Just fifteen miles from the area where Lieutenant Colonel George Armstrong Custer drew his last breaths is a golf course named for the commander of the ill-fated 7th Cavalry called Fort Custer Golf Club.
The Fort Custer Golf Club sits just a mile north of Hardin on the Crow Indian Reservation which is the largest Indian reservation in Montana. The ranchland and prairie that sits in the wide valley gives way to a bevy of trees as you make your way down a dirt road to the golf course.
Out front of the clubhouse I watched a steady stream of parents, grandparents, and kids carry all the essentials for a graduation party in the front door. Orange and black balloons were tied to the picnic tables outside and little kids chased the bigger kids around the lilac bushes and collected grass stains on their clothes. Older folks sat in the shade and visited about all the usual stuff and laughed as the children dove in and ate the overly frosted cake with wide eyes and smiles on their faces.
It was a beautiful night for a graduation party and great weather to play golf as I met my playing partner Chris Seder. Chris is a Hardin native, the reigning Club Champion at Fort Custer, and serves on the golf board at the course. He was the perfect tour guide and playing partner for a nine-hole round at Fort Custer because of a couple things. He was extremely knowledgeable about the golf course and community and had tremendous eyes for helping me find my wayward tee shots in the deep rough at Fort Custer.

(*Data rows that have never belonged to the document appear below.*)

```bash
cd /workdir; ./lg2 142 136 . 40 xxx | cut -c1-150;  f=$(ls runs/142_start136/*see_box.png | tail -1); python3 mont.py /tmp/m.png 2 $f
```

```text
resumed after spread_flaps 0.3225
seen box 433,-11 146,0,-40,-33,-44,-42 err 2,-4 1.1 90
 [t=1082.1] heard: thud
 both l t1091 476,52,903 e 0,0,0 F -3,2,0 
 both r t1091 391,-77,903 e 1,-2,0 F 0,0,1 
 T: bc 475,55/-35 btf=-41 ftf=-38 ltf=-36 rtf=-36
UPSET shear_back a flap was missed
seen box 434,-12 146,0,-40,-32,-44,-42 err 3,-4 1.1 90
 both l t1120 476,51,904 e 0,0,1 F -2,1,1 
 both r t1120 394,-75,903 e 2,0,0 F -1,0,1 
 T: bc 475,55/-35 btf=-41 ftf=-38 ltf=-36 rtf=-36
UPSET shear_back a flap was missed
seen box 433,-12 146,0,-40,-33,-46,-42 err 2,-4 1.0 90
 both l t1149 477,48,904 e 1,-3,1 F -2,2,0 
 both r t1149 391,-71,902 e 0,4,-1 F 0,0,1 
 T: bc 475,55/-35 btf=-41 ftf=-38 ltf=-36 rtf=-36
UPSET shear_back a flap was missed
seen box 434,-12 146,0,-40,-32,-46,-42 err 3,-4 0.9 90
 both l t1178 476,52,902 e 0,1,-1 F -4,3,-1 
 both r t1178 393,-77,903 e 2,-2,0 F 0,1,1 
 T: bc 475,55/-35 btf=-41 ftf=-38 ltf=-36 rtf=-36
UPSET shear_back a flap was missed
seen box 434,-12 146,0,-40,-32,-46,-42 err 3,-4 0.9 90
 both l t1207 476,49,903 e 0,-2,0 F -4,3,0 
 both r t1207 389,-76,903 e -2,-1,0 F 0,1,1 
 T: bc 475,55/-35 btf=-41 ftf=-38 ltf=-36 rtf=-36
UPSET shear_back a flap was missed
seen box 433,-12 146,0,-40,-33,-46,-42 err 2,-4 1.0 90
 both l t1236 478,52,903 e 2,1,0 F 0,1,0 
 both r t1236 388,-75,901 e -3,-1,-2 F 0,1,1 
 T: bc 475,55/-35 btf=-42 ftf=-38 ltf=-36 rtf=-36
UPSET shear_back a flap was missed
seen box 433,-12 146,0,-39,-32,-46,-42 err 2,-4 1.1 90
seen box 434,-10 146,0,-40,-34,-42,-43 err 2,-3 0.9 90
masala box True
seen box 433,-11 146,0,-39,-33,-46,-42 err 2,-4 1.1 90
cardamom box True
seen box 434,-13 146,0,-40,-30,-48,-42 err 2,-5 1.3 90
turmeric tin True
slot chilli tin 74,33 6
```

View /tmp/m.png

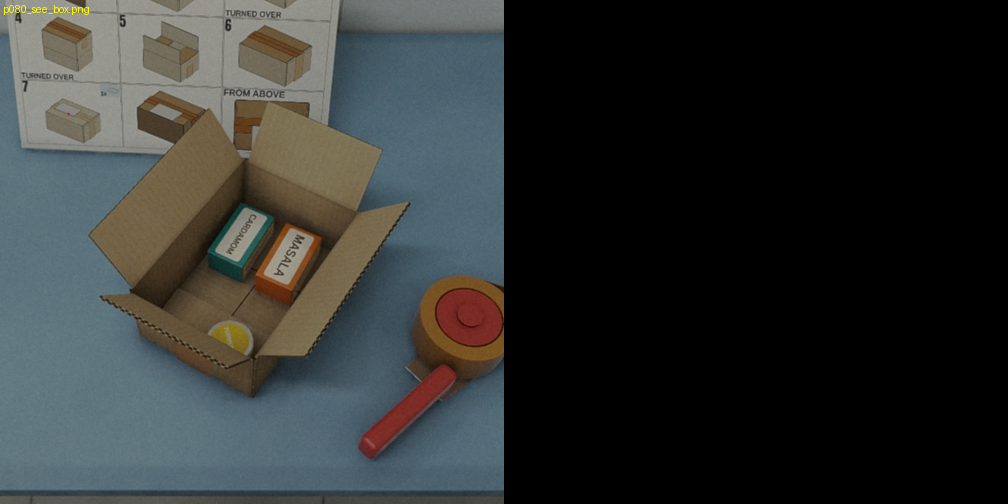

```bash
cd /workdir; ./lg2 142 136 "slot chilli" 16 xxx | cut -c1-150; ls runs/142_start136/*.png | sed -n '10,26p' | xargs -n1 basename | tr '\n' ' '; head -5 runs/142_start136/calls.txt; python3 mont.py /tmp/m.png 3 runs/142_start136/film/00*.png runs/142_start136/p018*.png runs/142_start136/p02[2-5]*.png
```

Fort Custer Golf Club begins with a straightforward 477-yard par 5 from a tee box that smells of the fresh lilac bushes immediately to your left. Small trees dot the left rough and can make second shots difficult into the sloping back-to-front green.
The narrow fairways of Fort Custer got the best of a poor day off the tee for myself and forced a number of difficult second shots from the rough into extremely small greens. This course is quite the challenge if you’re game isn’t sharp.
Making your way back near the clubhouse you find the seventh tee home to a 149-yard par 3 protected by a large front right bunker and bushes on the left. A large green provides for a great chance to get on the putting surface and putt for a deuce in the setting sun out of the West.
The ninth hole at Fort Custer is a slight dogleg left par 4 complicated by a row of trees that sit in front of the left-hand side of the crowned green. At only 360-yards the hole should make for a short wedge in, but the long dangerous rough can leave you grabbing for more club just to clear these ball-eating trees.
After our trip around the links at Fort Custer, Chris and I went inside for a beer and met a large crowd of parents and relatives of graduates enjoying themselves at the old bar. The stools were mostly full as folks visited with each other and chased after the kids running through the confined quarters.
It was in this moment that I truly realized why Fort Custer Golf Club is such an important place for the community of Hardin. It’s a place where people of all ages can come together and have a great time in great company.
Now if only I could have convinced some of those young kids to help me look for my wayward tee shots in between their games of tag, then we’d be in business.